洒落にならない、ドッキリ!

「タネもシカケもございません。」

これは手品の常套句です。昔から手品が好きで、テレビでよく見ていました。トランプを見ていないのに相手が選んだものを当てる、人を真っ二つにしてしまう。頭では仕掛けがあると分かっていても、アッと驚かされます。そして不思議なことが起こる仕組みが知りたいとますます手品番組に見入ったものです。

手品には必ず仕掛けがあります。しかし、本当にタネもシカケもない手品グッズが売られていました。

今年9月、ダイソーが「ドッキリ!カッター」の自主回収を発表しました。

この手品グッズは刃の部分に開けられた穴に指を通し、切れてしまったように見せかけます。しかし、商品に本物のカッターが混入し消費者の手に渡っていました。
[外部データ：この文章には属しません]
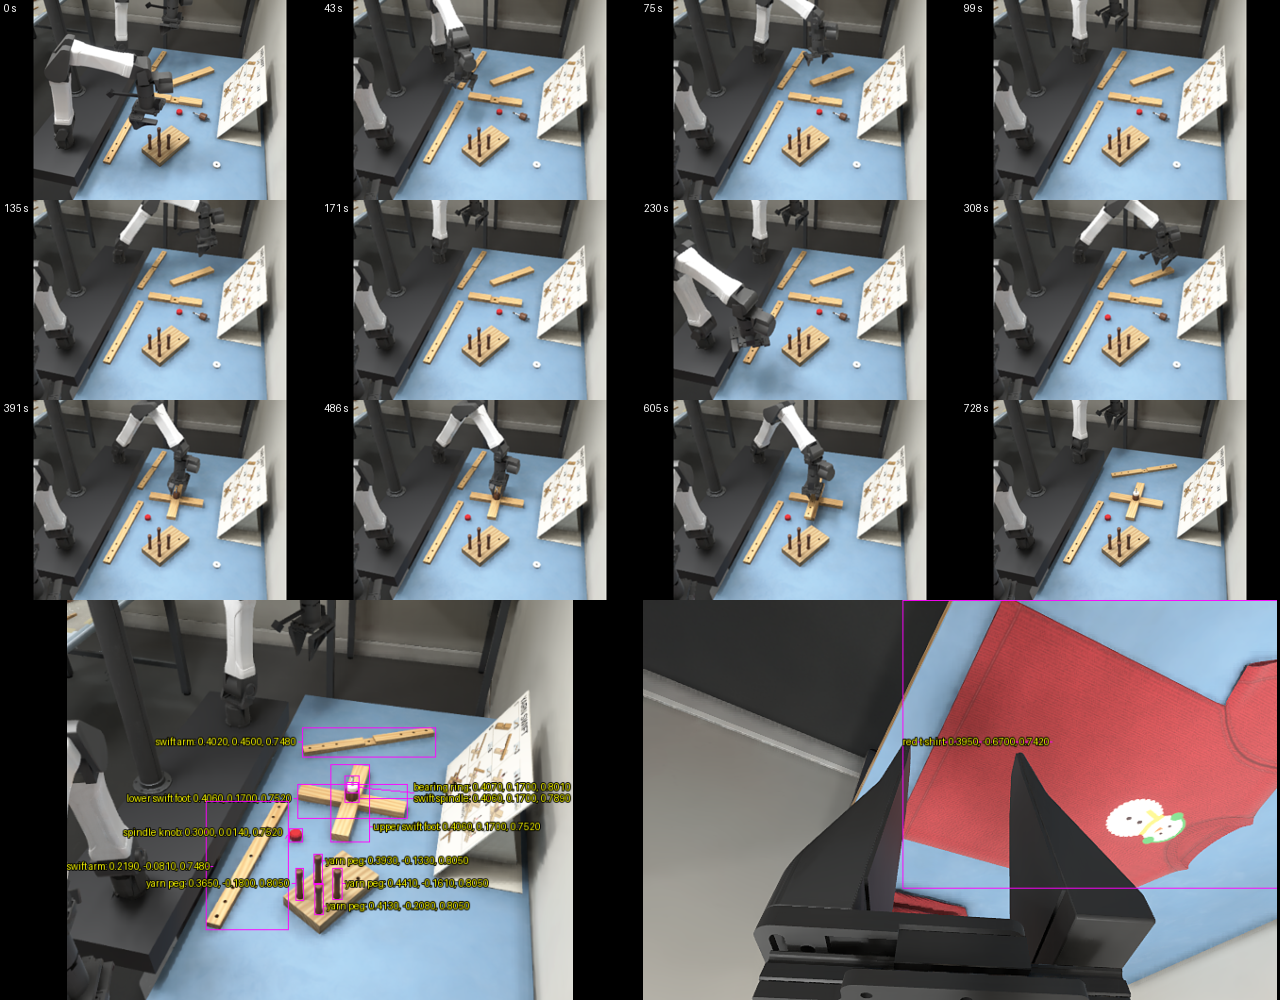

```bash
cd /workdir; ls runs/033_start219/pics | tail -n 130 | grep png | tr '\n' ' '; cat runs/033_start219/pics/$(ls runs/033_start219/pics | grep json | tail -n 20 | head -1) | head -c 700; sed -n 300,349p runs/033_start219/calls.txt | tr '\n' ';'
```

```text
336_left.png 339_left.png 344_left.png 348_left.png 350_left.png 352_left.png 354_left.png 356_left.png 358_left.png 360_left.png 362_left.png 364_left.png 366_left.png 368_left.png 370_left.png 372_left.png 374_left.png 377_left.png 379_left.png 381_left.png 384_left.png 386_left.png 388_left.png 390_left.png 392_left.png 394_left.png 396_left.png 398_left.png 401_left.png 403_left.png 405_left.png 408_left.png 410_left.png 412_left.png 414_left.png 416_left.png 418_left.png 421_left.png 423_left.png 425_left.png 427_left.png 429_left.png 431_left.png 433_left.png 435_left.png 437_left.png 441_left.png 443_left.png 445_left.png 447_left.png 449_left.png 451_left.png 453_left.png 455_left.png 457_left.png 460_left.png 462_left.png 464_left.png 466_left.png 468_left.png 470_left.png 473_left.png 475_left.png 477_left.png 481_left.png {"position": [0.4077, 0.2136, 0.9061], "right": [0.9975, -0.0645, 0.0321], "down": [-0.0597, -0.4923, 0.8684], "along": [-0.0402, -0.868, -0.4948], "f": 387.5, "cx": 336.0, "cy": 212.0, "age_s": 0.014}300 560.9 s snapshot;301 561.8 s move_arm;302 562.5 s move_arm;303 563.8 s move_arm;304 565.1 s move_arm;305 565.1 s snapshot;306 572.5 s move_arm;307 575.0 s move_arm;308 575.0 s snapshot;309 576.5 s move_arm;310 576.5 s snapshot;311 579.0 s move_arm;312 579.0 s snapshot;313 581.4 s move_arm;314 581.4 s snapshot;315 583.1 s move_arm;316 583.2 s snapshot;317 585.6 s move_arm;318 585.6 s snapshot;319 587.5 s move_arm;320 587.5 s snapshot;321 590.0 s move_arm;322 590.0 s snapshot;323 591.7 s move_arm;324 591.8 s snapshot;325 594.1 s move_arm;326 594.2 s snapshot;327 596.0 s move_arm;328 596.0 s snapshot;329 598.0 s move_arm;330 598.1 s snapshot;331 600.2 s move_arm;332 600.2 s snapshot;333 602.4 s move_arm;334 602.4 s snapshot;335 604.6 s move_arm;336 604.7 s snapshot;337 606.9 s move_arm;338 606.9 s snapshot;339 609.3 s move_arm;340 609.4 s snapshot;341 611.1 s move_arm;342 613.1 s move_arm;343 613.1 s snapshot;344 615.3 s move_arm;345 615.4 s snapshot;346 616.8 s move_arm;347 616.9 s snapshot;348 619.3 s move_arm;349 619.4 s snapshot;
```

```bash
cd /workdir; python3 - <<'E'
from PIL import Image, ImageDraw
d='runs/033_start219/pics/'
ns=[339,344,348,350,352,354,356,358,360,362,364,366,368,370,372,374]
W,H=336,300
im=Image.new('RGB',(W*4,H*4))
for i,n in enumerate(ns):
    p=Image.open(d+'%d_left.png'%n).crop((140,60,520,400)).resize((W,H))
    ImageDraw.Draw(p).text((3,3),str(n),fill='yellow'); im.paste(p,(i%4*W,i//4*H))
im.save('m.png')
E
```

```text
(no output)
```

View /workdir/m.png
おもちゃだと思っているので、力加減をすることなく指に刃を当てるはずです。人を驚かせるつもりが、指が切れてしまって自分もドッキリ。では洒落になりません。

この商品が作られた中国の工場では本物のカッターも作成していました。組み立ての工程で本物の刃を誤って取り付けてしまった可能性があるようです。

 「おもちゃはアイデア勝負で奇抜なものほど売れるため、不良品が出やすい面がある。」

関西学院大学商学部の川端基夫教授は指摘しています。

100円ショップの商品は、おもちゃだけでなく調理用品などでもおもしろく便利な商品が数多く展開されています。安価なため興味本位で手が出しやすくもあります。そして、すぐに壊れてしまっても「100円だからしょうがない」と消費者側も割り切っている部分があります。

しかし、製造者側は「100円だから」と安全性に妥協してはならないはずです。まして、子供が使うおもちゃは特に安全性に配慮すべきです。

安価なものを使うときは一度安全かどうか試してみる。消費者側も自分の身は自分で守らなければならないのかもしれません。